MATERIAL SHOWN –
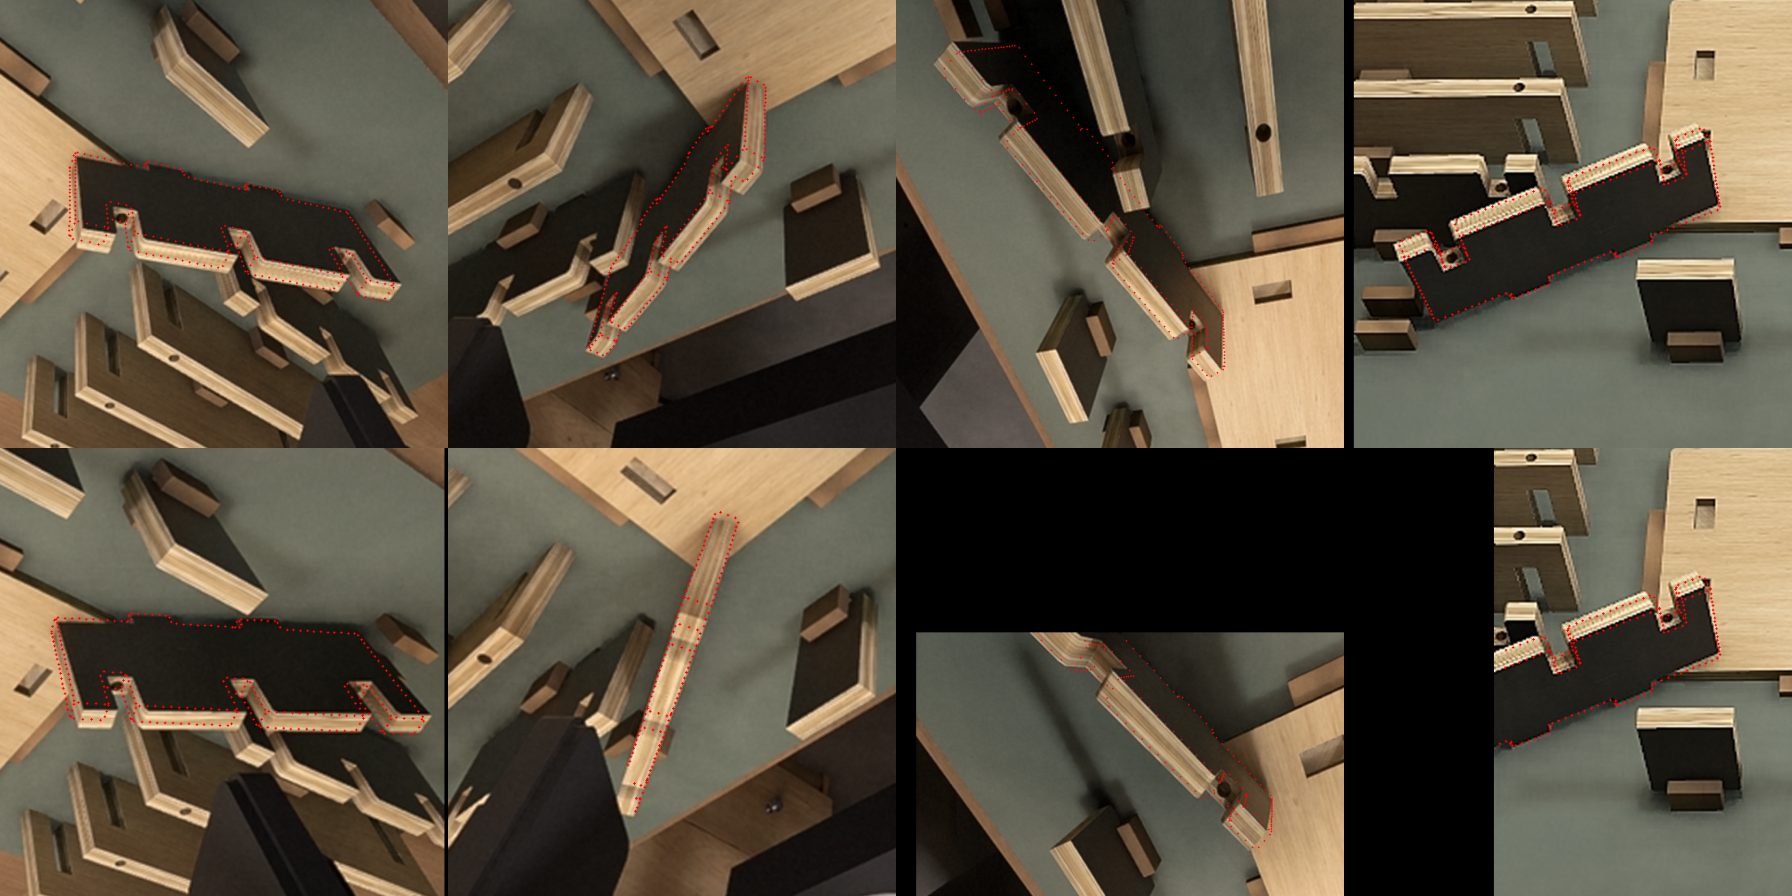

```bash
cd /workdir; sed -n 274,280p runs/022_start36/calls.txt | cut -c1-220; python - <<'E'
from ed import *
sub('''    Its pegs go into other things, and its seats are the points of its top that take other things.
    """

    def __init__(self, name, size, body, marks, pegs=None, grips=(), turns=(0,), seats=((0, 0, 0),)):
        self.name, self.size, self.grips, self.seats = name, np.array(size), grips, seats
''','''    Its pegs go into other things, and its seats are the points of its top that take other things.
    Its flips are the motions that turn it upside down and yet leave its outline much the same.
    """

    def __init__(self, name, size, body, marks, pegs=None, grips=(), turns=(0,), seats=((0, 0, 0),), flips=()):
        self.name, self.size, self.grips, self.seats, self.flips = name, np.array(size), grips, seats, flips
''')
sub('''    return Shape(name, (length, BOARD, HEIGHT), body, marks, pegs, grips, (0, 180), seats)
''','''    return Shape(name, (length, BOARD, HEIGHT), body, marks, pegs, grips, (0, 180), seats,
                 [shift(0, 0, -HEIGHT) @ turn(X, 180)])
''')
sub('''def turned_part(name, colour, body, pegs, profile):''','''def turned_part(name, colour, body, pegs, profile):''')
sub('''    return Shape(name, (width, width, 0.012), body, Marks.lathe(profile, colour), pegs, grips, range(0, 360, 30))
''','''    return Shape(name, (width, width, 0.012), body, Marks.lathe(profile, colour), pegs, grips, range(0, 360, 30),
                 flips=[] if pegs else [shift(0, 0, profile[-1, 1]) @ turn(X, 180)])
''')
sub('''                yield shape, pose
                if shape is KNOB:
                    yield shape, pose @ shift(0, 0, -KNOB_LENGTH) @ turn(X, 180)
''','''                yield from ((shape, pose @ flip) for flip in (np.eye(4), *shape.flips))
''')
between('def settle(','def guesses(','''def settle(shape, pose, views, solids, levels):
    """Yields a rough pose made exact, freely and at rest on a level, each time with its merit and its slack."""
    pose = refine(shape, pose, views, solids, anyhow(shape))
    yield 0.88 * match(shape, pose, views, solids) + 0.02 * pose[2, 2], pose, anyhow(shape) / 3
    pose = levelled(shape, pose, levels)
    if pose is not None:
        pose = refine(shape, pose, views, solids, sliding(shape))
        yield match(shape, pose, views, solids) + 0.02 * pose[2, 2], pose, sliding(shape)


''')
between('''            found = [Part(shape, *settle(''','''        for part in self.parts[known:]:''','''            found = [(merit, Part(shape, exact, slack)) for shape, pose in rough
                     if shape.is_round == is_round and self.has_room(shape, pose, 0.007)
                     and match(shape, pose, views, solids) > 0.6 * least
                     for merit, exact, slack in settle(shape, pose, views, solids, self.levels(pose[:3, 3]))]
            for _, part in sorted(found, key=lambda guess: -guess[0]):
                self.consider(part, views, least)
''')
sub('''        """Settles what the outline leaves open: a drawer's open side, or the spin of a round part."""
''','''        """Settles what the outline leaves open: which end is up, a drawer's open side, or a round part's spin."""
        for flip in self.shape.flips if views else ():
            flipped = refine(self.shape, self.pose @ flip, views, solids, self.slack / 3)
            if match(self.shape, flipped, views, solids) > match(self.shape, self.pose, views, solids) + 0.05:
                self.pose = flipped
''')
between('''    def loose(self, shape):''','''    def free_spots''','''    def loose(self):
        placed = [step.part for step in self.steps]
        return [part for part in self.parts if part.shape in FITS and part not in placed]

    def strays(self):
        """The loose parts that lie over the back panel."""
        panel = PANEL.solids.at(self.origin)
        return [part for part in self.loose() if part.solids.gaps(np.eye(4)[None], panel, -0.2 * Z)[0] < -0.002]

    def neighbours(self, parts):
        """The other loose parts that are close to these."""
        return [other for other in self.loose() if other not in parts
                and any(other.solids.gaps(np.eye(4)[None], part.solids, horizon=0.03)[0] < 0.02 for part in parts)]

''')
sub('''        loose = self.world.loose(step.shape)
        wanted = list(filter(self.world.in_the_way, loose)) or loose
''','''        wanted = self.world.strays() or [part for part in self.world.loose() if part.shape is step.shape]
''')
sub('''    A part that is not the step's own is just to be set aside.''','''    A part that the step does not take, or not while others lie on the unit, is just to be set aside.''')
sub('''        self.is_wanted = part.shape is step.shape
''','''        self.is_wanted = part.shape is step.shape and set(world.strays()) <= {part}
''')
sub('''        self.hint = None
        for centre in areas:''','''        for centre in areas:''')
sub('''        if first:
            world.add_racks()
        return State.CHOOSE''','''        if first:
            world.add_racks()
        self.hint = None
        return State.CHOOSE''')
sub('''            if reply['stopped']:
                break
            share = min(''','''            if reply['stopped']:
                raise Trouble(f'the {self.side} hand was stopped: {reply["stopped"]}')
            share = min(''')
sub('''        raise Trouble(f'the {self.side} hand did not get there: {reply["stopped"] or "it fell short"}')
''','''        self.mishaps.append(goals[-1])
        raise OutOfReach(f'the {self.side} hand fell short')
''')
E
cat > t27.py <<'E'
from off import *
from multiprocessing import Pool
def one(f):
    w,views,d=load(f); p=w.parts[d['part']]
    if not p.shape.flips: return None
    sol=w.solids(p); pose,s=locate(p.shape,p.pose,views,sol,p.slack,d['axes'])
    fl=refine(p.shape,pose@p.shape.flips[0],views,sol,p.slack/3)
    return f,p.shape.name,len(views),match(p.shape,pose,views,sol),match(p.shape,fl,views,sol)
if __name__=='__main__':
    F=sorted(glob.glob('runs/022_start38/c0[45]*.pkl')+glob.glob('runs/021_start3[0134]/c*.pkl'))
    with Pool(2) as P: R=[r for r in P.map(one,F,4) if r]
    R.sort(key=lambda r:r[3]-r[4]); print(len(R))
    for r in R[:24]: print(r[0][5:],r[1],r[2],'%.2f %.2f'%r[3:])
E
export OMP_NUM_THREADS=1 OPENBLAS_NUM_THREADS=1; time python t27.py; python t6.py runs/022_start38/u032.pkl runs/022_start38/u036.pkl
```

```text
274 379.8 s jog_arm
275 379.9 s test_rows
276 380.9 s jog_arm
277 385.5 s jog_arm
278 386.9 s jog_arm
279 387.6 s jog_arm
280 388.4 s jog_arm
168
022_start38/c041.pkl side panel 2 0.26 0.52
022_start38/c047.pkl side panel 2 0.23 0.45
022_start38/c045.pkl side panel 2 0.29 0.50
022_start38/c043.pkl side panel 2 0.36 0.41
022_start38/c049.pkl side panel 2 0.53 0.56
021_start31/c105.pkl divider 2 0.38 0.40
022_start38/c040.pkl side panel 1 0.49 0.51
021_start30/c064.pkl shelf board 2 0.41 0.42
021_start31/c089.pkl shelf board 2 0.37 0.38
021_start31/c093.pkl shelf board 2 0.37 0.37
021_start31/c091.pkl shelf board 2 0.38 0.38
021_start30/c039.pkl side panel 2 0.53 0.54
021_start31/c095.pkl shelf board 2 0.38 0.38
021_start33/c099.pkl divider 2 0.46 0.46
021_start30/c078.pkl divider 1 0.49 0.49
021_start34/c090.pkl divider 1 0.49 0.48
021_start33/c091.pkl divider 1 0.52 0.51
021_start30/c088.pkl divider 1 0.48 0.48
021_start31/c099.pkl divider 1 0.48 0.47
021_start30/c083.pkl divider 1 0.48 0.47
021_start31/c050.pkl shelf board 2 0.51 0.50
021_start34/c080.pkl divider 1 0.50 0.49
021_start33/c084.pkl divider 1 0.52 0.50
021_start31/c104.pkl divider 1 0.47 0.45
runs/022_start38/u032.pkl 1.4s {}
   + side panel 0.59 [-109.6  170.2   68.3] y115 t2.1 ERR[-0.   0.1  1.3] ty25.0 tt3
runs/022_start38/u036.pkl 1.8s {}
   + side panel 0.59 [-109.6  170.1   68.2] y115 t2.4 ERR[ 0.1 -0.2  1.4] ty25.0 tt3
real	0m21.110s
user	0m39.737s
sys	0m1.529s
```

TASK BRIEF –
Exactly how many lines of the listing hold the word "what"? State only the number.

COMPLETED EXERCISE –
2